In your study, you also did some exploratory analyses by breaking your data down into subgroups and looking for interactions, for example, by examining whether the labeling effect is greater for male or female subjects. You have no real predictions about what the outcome of the test might be, but you are interested in possible effects, perhaps to guide future research. If you found that female subjects were more affected by the label than male subjects, why might this be so? You could speculate on this and call for the findings to be replicated to test your new hypothesis.

By dividing your hypotheses a priori into primary and secondary concerns and designating others as exploratory, you accomplish two things. First, suppose you had no a priori groupings of hypotheses. You ran a total of 20 t tests (on 20 dependent variables) pitting the null hypothesis against some alternative. You found that three tests proved significant (p < .05). Given that we would expect one significant result even if all of your numbers were generated by chance, this is not a terribly impressive result.5 (Juliet would be vindicated.) However, suppose all three significant findings were obtained on your three primary measures and all in the predicted direction. Now a more convincing argument for your hypothesis can be made.

Also, because the other 17 statistical tests have been labeled secondary or exploratory, readers know to interpret these results in a different context. If the intent to purchase measure does not prove significant, readers know that a priori you viewed this test as less diagnostic of your main hypothesis. Conversely, if you find male and female subjects did differ in the effect of the label, you will have to provide a post hoc explanation for why one sex was more affected than the other. This after-the-fact explanation will need further testing before it gains the credibility that your study bestowed on your primary hypotheses. In this way, an a priori grouping of hypotheses helps both you and your audience interpret your results.6

Relationship Between Your Hypotheses and Research Design

It is also important in the introduction section to briefly explain your research design and why the design is well suited to answer your research question. So, for example, if your research question addresses a causal relationship (e.g., does the label of a fragrance cause people to react to it differently?), an experimental or quasi-experimental research design is appropriate for answering it. If the question relates to a simple association (are labels for fragrances that are rated more positively associated with more positive reactions to the fragrance itself?), then a simple correlational analysis may provide the answer. If you are interested in how people differ, then a between-subjects design is called for. If your interest is in how people change over time, then a within-subjects design is most appropriate.

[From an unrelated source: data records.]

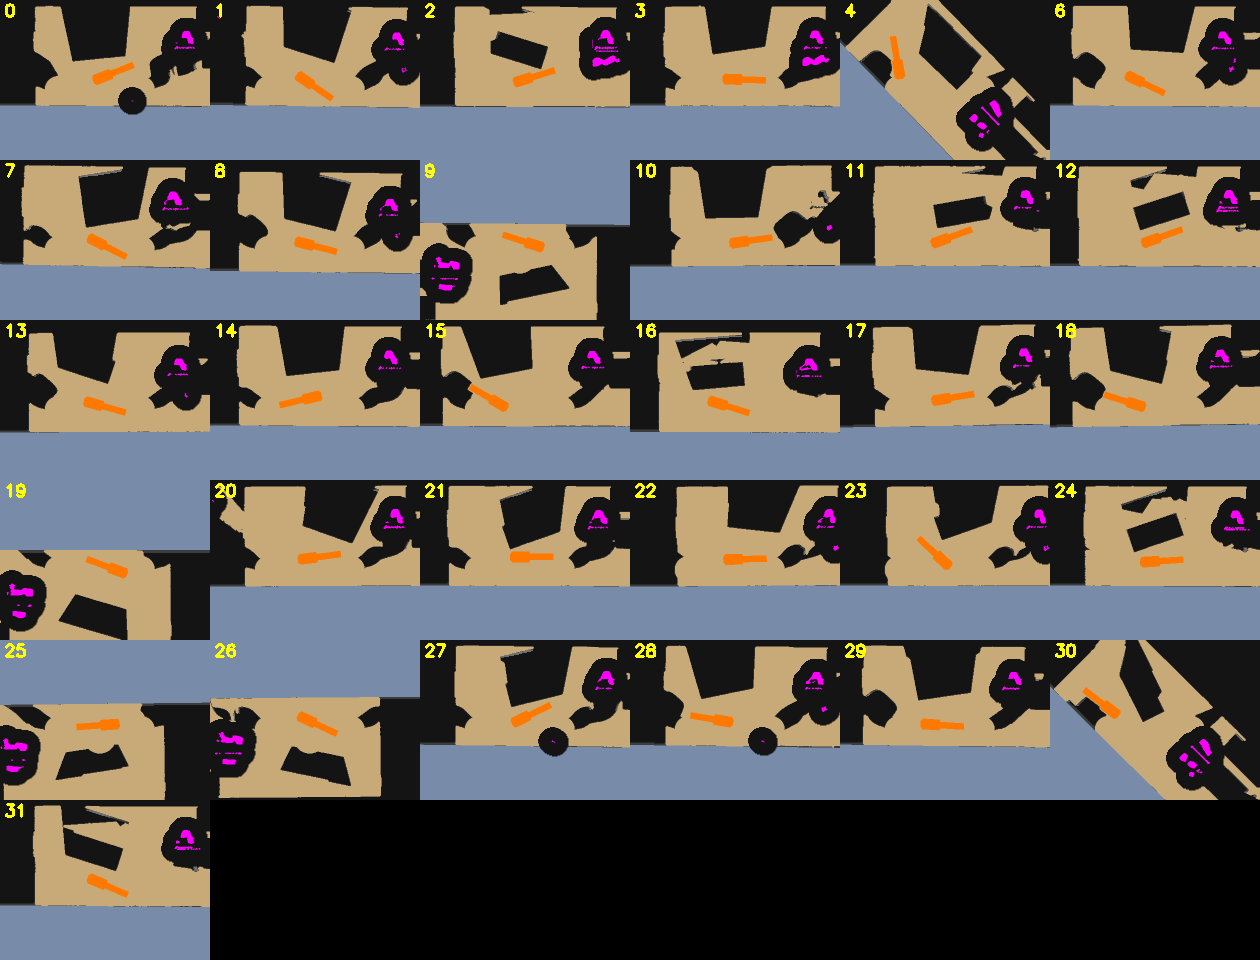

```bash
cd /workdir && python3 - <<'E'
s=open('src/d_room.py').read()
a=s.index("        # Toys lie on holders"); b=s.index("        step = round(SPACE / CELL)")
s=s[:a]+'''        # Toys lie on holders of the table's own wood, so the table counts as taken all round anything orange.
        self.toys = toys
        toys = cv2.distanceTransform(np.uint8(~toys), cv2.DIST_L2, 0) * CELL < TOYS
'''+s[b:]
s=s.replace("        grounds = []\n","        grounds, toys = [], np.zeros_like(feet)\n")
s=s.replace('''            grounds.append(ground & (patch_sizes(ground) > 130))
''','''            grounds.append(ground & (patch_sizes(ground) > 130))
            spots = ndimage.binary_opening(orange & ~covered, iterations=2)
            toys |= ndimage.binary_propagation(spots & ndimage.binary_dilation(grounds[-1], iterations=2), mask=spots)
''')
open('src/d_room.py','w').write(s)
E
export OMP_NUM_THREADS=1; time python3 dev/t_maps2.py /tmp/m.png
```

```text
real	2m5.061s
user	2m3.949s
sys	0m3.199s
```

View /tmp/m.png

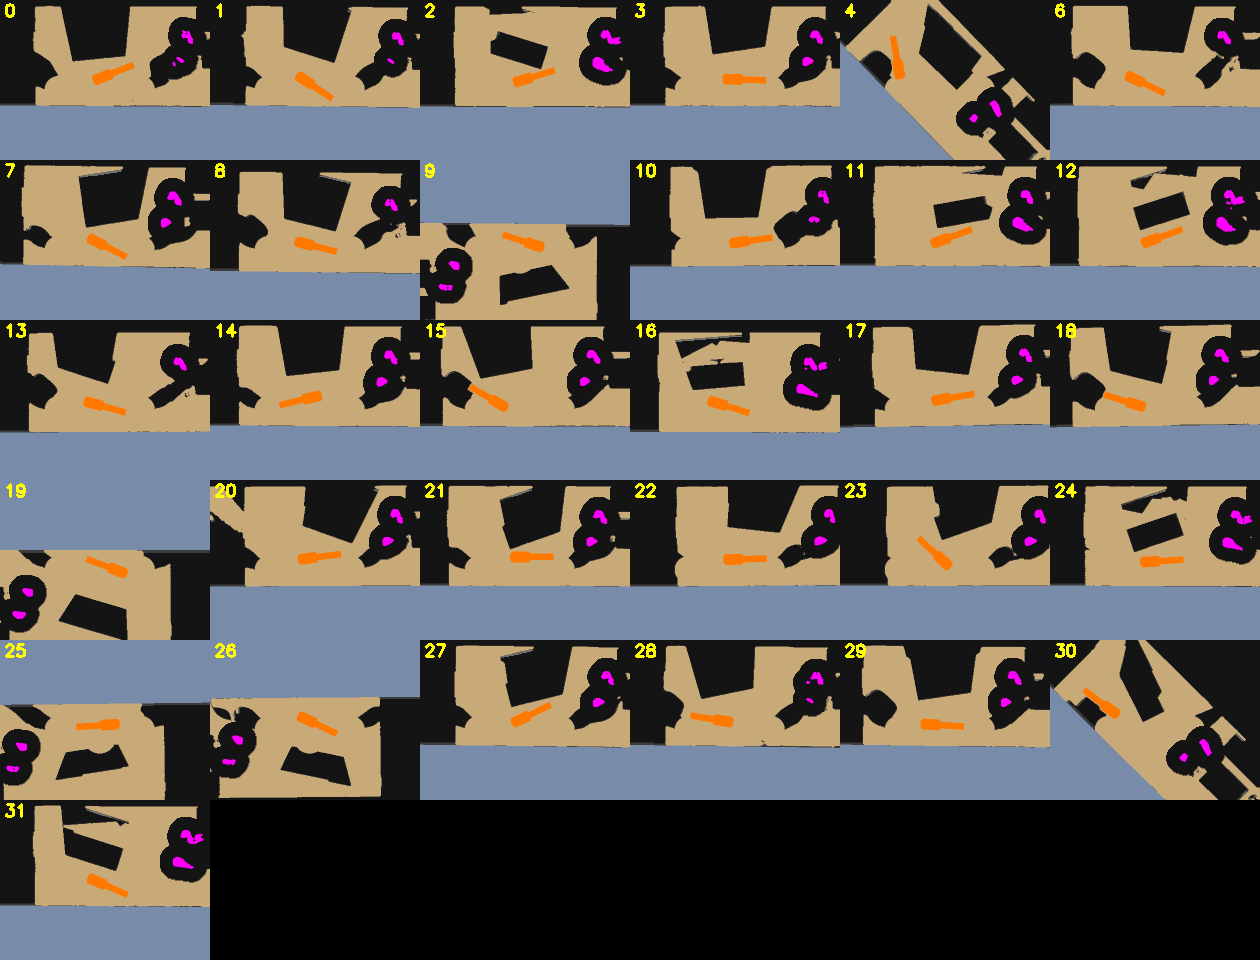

JARS recommends that you provide your audience with an analysis of the fit between your research question and research design in the introduction to your article. Why did you pick this design to answer this question? How well can this design answer the question? Answers to these questions will be critical to readers’ evaluation of your article. If you ask a causal question but your design does not support a causal interpretation, you have made a mistake. By setting this out explicitly in the introduction, you will be less likely to make an inferential error, and your readers will be less likely to misinterpret your results.

On occasion, your intentions (the design you hoped to carry out) will be thwarted by the realities you face in conducting the study. For example, a lot of subjects might withdraw from the condition that asks them to sniff manure whereas few withdraw from the roses condition, suggesting that the subjects in the two conditions were different before the experiment began. In the end, your hoped-for inferences and design will not match up. In such cases, you need to describe these problems in the Method section (which I turn to in Chapters 3 and 4) and address their implications in the Discussion section (which I discuss in Chapter 7).